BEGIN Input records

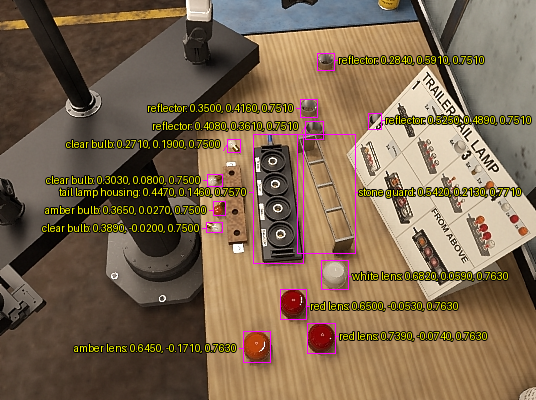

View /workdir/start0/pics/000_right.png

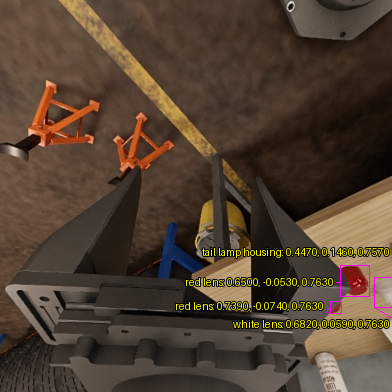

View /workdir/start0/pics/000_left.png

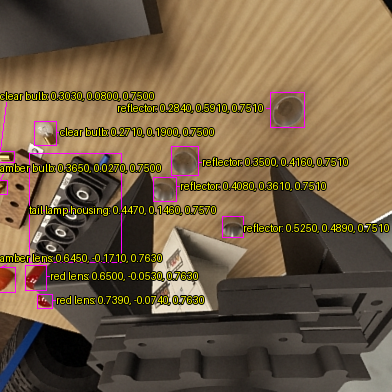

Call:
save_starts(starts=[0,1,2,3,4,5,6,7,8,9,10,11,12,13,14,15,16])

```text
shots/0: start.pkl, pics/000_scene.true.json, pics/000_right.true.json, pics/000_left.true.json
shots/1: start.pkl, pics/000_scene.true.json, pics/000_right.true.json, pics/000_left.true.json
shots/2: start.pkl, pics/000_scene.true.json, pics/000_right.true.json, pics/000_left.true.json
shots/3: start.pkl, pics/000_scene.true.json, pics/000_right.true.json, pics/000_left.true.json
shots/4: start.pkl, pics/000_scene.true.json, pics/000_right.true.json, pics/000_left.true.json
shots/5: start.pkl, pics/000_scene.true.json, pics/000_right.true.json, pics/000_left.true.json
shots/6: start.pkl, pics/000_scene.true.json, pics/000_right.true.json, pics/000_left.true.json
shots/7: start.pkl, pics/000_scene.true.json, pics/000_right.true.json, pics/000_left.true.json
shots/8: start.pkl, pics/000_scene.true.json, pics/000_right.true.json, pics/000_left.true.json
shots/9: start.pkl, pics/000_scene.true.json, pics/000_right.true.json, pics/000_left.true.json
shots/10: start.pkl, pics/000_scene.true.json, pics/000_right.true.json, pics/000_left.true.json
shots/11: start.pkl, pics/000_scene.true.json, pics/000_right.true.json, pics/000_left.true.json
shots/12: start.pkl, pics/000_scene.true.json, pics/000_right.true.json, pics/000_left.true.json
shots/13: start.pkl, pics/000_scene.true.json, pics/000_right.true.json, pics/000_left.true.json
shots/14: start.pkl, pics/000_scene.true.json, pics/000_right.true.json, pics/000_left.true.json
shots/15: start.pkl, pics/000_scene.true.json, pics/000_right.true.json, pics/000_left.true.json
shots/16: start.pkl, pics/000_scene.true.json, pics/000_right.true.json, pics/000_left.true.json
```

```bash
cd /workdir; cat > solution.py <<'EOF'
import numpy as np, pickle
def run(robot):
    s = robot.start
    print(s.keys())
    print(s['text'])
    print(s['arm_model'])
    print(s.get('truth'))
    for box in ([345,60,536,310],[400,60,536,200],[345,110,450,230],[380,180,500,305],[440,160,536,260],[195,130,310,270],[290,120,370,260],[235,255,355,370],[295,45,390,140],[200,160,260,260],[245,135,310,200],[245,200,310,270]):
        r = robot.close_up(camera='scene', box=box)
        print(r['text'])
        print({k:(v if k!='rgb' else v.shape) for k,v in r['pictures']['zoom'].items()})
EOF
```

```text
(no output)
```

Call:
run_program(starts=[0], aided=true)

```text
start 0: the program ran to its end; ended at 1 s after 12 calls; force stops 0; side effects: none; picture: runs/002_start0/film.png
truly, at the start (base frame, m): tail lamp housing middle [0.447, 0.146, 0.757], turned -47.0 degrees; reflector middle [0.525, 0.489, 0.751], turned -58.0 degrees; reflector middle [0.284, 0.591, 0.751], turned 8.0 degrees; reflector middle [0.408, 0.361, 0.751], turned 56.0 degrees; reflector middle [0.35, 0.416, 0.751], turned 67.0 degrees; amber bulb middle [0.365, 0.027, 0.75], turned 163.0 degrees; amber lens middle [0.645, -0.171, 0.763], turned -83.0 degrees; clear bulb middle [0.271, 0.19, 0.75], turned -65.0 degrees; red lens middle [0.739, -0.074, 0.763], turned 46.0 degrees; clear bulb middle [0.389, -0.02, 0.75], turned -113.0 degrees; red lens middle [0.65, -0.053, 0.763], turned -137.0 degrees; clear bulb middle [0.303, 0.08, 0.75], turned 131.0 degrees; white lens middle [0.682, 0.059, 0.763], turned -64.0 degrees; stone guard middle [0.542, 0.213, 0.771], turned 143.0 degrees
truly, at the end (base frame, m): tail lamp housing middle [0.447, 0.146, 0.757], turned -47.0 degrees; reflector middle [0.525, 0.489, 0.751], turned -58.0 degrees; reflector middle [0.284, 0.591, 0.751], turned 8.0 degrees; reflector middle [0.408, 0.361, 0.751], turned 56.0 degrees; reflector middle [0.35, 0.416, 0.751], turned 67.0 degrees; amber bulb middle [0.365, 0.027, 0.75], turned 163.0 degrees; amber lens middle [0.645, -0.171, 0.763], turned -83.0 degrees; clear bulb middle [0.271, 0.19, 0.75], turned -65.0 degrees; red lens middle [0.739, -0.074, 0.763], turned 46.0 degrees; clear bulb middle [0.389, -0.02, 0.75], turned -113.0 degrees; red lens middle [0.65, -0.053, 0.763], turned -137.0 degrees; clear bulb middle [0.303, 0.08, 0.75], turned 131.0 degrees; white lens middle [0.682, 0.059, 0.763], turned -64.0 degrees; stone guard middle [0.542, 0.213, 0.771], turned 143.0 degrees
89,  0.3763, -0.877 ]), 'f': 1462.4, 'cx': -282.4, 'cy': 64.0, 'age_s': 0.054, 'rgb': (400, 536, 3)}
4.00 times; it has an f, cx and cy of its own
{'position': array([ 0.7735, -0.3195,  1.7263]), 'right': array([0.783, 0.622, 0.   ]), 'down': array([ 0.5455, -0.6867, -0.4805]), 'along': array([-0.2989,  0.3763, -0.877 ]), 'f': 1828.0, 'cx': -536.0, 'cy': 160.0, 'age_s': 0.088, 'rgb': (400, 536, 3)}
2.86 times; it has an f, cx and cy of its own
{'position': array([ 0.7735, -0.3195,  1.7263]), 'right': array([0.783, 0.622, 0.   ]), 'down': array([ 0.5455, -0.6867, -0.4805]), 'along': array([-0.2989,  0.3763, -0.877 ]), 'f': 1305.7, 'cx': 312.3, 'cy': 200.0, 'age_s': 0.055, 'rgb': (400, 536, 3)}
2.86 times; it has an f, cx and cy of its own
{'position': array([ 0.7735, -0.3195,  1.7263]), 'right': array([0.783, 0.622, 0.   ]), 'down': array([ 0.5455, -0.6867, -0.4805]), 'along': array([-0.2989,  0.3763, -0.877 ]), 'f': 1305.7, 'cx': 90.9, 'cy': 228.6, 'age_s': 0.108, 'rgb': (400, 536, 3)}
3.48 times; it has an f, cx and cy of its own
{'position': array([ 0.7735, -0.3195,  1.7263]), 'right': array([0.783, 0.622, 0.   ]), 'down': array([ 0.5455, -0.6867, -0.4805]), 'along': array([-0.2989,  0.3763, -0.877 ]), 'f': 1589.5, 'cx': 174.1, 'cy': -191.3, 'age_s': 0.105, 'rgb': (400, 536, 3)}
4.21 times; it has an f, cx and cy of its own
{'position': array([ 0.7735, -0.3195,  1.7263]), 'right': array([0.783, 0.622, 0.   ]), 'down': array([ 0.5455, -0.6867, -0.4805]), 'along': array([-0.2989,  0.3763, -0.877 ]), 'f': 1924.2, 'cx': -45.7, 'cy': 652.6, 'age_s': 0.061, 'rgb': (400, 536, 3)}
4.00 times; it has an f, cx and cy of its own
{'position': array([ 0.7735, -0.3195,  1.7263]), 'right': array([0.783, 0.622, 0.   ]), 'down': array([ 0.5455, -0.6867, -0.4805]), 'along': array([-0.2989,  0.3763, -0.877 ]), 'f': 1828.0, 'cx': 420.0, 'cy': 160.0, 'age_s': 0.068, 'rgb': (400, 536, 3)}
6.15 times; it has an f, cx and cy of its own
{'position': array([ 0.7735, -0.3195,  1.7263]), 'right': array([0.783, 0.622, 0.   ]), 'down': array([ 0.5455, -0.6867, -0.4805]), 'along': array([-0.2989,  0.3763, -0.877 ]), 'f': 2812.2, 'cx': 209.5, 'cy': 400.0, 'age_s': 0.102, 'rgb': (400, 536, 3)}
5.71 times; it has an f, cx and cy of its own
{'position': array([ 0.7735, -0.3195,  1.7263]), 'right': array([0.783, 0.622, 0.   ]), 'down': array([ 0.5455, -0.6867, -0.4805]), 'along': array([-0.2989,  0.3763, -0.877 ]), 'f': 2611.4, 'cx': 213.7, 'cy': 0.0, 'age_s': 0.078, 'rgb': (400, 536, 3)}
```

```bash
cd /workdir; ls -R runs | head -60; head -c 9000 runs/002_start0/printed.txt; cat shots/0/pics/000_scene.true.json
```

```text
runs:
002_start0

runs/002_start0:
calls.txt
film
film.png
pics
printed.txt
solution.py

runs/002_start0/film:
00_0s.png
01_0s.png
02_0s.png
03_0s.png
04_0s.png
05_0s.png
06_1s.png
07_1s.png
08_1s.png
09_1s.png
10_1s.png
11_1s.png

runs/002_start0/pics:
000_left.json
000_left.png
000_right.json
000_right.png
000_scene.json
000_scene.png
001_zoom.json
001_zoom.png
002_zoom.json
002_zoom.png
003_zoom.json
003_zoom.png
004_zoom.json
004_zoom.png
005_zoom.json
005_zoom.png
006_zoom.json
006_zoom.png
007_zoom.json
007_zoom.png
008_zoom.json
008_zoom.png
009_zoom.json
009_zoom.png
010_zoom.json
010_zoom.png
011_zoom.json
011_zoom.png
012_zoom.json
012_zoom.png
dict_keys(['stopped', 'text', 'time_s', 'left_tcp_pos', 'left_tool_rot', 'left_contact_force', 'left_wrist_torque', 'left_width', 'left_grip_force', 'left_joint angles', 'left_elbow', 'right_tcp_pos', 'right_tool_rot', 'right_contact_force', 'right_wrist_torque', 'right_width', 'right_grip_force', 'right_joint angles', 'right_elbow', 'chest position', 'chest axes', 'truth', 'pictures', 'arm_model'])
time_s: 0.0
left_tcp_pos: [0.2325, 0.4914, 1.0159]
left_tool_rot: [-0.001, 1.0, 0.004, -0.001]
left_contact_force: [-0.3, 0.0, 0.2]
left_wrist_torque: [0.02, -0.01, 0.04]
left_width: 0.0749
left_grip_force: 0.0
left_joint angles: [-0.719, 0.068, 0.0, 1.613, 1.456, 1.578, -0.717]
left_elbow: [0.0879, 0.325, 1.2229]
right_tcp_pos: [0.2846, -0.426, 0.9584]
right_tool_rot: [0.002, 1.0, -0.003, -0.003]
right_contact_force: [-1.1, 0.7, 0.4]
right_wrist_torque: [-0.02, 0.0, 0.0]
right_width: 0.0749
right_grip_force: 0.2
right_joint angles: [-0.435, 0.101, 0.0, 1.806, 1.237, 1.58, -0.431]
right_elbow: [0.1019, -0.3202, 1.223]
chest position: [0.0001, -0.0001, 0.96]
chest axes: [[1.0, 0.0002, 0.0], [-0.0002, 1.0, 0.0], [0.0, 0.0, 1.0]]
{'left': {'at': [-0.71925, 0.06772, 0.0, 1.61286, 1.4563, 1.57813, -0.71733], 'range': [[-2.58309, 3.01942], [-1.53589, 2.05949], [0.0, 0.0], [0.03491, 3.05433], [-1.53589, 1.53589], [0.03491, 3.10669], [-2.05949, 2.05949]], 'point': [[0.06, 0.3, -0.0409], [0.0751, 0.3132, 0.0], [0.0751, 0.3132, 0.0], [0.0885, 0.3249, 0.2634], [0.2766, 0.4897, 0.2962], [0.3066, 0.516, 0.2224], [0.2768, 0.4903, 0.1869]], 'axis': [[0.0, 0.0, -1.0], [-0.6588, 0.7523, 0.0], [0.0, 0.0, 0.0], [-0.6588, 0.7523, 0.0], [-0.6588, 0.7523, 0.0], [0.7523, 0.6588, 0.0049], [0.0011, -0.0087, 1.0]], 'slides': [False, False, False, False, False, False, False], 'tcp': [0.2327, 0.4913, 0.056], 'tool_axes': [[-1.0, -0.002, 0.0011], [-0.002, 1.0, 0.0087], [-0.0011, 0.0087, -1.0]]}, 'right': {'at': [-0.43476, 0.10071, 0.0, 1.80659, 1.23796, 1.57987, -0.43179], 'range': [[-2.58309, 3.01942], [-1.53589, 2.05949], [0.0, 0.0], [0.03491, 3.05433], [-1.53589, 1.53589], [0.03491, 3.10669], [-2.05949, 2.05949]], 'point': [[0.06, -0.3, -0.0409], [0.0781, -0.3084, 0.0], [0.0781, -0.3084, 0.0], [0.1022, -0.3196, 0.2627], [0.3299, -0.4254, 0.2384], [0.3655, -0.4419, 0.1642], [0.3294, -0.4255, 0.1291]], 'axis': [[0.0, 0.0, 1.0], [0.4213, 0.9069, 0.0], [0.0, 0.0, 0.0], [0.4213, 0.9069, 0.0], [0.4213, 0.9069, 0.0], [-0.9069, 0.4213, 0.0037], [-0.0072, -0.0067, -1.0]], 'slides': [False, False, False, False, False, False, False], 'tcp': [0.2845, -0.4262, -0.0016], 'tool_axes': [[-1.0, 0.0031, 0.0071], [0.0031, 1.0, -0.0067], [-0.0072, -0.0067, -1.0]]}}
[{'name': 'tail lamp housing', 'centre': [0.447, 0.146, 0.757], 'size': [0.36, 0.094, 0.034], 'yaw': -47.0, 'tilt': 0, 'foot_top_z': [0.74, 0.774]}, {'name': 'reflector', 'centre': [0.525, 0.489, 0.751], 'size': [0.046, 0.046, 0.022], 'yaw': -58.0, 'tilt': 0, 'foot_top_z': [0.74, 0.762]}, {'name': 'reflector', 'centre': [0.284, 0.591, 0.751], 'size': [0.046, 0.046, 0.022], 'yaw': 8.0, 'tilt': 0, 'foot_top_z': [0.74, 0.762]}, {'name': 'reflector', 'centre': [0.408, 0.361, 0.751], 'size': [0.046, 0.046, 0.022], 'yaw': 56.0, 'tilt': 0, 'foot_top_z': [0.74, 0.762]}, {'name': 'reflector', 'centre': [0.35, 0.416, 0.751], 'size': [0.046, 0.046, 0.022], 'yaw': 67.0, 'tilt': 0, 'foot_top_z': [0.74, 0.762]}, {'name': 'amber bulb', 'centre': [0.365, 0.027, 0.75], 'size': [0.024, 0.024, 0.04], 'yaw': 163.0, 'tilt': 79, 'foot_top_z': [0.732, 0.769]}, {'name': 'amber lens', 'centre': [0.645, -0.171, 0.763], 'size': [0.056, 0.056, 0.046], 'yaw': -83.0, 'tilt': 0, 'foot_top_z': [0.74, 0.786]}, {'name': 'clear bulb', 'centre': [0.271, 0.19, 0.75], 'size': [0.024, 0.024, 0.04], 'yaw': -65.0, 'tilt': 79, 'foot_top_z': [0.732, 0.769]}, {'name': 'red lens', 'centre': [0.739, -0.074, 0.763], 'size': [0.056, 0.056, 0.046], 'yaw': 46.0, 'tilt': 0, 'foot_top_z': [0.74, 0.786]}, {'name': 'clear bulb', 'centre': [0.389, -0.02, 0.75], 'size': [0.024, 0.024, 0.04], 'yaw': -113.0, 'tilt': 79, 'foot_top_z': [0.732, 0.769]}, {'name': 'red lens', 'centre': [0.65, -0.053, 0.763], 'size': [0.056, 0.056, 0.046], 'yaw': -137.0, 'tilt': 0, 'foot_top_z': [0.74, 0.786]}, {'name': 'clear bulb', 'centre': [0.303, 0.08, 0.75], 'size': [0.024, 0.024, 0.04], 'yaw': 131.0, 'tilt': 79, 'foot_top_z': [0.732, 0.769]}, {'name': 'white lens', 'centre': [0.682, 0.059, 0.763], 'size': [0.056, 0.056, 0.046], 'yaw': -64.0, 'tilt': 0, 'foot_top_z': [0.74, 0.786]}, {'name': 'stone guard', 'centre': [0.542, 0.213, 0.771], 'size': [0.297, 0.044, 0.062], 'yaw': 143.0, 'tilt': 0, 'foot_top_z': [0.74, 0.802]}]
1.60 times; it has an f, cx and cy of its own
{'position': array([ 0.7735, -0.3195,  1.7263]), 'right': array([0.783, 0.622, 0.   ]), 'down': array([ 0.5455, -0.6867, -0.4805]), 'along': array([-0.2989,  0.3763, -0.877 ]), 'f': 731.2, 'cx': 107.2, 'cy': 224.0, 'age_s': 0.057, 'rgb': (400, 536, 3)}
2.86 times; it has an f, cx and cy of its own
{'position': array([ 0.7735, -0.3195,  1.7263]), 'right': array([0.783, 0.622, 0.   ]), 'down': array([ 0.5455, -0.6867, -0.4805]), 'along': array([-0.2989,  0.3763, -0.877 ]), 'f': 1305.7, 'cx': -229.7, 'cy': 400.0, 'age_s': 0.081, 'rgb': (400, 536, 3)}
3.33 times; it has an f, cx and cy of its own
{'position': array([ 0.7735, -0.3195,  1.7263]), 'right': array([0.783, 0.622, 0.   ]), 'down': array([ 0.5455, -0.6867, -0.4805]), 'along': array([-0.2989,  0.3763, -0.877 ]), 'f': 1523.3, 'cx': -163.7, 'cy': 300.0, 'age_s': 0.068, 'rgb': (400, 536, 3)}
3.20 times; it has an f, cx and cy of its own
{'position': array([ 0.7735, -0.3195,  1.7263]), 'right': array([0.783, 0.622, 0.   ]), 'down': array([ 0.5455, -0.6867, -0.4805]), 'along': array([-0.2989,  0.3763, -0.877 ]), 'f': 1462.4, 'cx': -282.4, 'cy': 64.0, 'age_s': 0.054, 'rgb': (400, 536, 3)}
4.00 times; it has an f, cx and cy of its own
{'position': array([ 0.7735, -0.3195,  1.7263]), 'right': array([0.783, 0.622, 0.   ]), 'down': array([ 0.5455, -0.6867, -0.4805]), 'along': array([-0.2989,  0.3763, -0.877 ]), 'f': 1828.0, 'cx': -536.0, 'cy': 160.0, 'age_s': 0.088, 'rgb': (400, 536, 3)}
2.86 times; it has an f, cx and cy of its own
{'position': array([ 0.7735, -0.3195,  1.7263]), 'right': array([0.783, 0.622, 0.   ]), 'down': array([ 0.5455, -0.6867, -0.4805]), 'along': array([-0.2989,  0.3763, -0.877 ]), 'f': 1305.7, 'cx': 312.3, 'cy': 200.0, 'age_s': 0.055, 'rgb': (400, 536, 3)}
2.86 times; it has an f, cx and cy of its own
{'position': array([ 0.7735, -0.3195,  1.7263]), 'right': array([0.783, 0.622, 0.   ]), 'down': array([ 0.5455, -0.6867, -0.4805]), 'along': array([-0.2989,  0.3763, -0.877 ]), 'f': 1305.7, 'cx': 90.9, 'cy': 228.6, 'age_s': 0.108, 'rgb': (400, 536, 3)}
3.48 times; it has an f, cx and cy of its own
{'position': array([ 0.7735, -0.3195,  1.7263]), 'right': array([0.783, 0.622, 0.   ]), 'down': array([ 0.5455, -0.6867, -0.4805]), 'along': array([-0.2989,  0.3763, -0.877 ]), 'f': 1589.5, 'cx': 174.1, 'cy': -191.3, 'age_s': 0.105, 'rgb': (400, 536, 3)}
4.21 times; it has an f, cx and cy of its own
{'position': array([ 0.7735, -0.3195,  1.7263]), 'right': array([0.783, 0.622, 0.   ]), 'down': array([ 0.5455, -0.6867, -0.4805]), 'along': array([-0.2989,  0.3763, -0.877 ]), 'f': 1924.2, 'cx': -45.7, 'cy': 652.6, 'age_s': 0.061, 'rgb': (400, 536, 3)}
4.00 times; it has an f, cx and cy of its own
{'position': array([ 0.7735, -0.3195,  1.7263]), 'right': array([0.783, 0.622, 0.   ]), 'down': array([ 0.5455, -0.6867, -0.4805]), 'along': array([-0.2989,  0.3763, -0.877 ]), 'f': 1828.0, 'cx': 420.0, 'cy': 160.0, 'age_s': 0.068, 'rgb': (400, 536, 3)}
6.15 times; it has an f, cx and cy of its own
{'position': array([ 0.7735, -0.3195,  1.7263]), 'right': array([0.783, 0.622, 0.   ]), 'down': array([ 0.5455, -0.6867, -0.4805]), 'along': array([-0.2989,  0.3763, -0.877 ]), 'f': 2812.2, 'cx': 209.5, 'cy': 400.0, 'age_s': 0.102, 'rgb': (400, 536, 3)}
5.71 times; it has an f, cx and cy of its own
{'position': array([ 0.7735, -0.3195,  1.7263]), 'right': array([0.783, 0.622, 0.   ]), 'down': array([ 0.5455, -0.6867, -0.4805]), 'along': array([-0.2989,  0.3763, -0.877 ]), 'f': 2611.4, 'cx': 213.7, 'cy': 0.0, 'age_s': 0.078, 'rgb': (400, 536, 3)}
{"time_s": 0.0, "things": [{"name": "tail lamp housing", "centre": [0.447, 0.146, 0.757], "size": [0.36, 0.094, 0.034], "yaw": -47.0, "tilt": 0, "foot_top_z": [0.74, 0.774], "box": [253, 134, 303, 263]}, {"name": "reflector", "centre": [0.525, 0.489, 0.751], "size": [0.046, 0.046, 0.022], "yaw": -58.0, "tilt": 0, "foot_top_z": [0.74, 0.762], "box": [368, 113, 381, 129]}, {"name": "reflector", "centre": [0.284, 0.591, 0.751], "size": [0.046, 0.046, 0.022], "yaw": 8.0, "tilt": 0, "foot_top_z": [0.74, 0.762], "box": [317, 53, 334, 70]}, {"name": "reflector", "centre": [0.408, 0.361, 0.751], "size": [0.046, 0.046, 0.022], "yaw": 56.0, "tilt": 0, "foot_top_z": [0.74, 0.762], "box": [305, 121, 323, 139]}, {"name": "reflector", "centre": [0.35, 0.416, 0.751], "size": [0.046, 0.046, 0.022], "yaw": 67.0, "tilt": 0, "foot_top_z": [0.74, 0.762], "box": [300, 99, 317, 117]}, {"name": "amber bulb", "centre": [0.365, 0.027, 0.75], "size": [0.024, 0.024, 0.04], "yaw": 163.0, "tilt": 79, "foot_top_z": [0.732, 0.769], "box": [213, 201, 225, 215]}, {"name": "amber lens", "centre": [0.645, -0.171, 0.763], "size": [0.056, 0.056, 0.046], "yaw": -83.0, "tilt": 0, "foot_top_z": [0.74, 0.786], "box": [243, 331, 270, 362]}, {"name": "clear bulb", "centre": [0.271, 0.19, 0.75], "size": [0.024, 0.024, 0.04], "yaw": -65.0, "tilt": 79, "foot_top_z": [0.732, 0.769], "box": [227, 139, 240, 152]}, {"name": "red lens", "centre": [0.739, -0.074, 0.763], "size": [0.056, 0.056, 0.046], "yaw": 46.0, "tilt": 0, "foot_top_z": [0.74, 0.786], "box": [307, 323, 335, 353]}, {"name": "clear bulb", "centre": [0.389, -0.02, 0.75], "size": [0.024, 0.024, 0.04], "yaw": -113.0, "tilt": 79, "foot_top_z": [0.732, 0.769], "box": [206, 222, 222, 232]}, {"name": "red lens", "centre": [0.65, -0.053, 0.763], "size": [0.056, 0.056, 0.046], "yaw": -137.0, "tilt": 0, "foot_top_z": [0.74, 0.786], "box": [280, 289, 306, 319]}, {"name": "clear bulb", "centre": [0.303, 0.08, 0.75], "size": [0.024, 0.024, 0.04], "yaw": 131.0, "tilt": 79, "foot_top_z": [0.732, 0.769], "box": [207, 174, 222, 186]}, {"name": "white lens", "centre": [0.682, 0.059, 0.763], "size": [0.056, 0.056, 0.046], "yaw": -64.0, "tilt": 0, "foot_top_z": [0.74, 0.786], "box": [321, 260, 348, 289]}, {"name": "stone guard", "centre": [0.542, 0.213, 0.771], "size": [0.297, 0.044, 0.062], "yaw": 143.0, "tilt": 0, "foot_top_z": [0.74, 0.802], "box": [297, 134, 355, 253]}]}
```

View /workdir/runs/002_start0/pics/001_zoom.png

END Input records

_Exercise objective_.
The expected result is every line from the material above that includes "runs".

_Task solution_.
start 0: the program ran to its end; ended at 1 s after 12 calls; force stops 0; side effects: none; picture: runs/002_start0/film.png
cd /workdir; ls -R runs | head -60; head -c 9000 runs/002_start0/printed.txt; cat shots/0/pics/000_scene.true.json
runs:
runs/002_start0:
runs/002_start0/film:
runs/002_start0/pics:
View /workdir/runs/002_start0/pics/001_zoom.png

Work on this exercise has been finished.